Defense Secretary Mark Esper told a Senate panel Wednesday that the Taliban are honoring the agreement by not attacking U.S. and coalition forces, "but not in terms of sustaining the reduction in violence." He added: "Keeping that group of people on board is a challenge. They've got their range of hard-liners and soft-liners and so they're wrestling with that too, I think."

Mr. Esper, who was in Kabul on Saturday with Afghan leaders while the peace agreement was signed in Doha, said the document allows the U.S. to act in defense of the Afghan forces. "It's the commitment I made to the Afghans when I was there on Saturday. We would continue to defend the Afghans," he said.

The peace deal calls for a comprehensive nationwide cease-fire to be negotiated in the intra-Afghan talks, and it says the U.S. must begin withdrawing more than 4,000 U.S. troops from Afghanistan in the next week or so.

Still, a surge in Taliban attacks since the peace deal was signed, coupled with the refusal thus far of the Afghan government to release thousands of Taliban prisoners, may have imperiled the planned March 10 start of the Afghanistan negotiations.

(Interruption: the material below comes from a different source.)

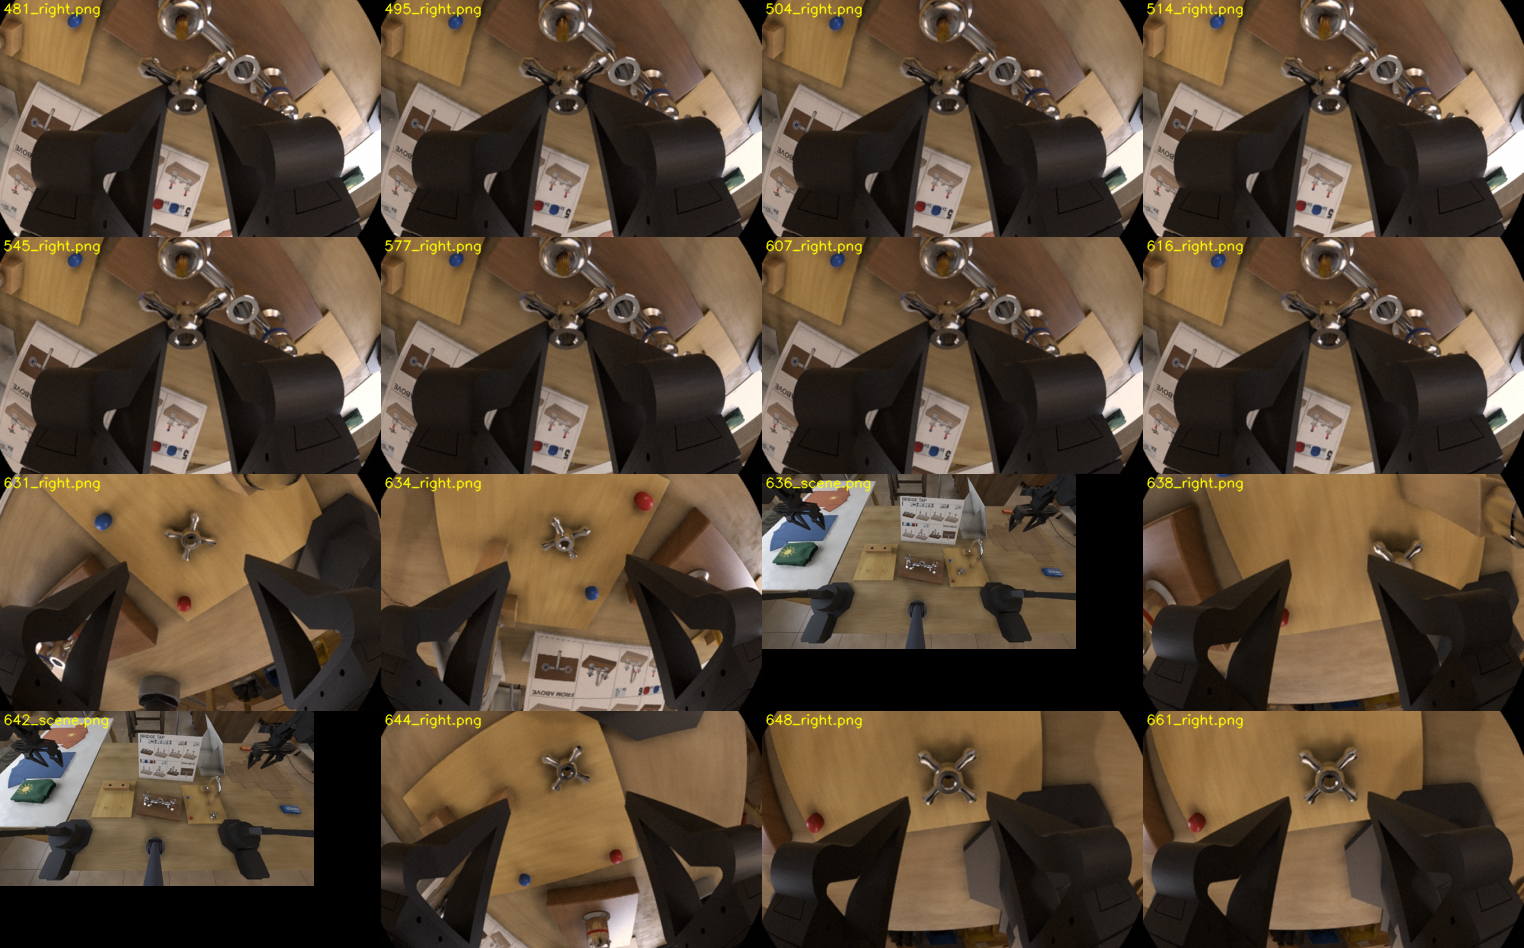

And, as the renewed violence complicated the situation, U.S. lawmakers expressed concern that the U.S.-Taliban agreement gives away too much for too little and may threaten America's national security. They also complained about two annexes to the agreement that have not been made public that lay out the process for the withdrawal of American and allied troops.

"I read the secret annexes to the Taliban deal today. Bottom line: the administration is telling a terrorist group the conditions (such as they are) of our withdrawal from Afghanistan, but not telling the American people. This is wrong. And it serves no national security purpose," said Rep. Tom Malinowski, D-N.J., a former State Department official.

Even Mr. Trump's allies like Sen. Lindsey Graham, R-S.C., and Rep. Liz Cheney, R-Wyo., have aired doubts.

At a congressional hearing on Tuesday, Ms. Cheney made a point similar to Mr. Malinowski's. "The documents have been seen by the Taliban, so I believe that the American people deserve to know what agreement has been entered into our name with the terrorists" who harbored those behind the Sept. 11, 2001, attacks, she said.

Mr. Graham accused the Taliban of violating the deal. "Always suspicious of the Taliban when it came to any peace agreement, but can't believe they're this stupid," Mr. Graham tweeted, adding that the violence "not only violates the spirit of the alleged peace deal, it violates the letter of the agreement."

U.S. military spokesman Col. Sonny Leggett said in a tweet that Wednesday's "defensive" strike was aimed at countering a Taliban assault on Afghan government forces in southern Helmand province. He said Taliban forces had conducted 43 attacks on Afghan troops on Tuesday in Helmand, where the local governor's official said two police officers were killed.

The Afghan Interior Ministry said four civilians and 11 troops were killed Wednesday in a wave of Taliban attacks across the country.

In his account of the call with Mullah Abdul Ghani Baradar, a co-founder of the Taliban and head of their political office in Qatar, Mr. Trump told reporters that his relationship with Mr. Baradar is "very good" and that the Taliban "want to cease the violence."

The White House readout of the call was more restrained. It said Mr. Trump had "emphasized the need to continue the reduction in violence" and urged the Taliban to participate in the intra-Afghan talks.

In a tweet Wednesday, the U.S. special representative, Zalmay Khalilzad, said he had met with Mr. Baradar and other Taliban members before the call with Mr. Trump. "We all agreed the purpose of the U.S.-Taliban agreement is to pave the path to a comprehensive peace in Afghanistan," he said.

Mr. Trump has looked to the agreement as a step toward making progress on his campaign pledge to extract U.S. troops from "endless wars."

Although the agreement signed in Doha says the phased drawdown of American and allied troops is dependent on the Taliban entering intra-Afghan negotiations and taking them seriously, the withdrawals are only specifically contingent on the Taliban meeting its counterterrorism commitments, including a rejection of Al Qaeda and other groups.

This story was reported by The Associated Press.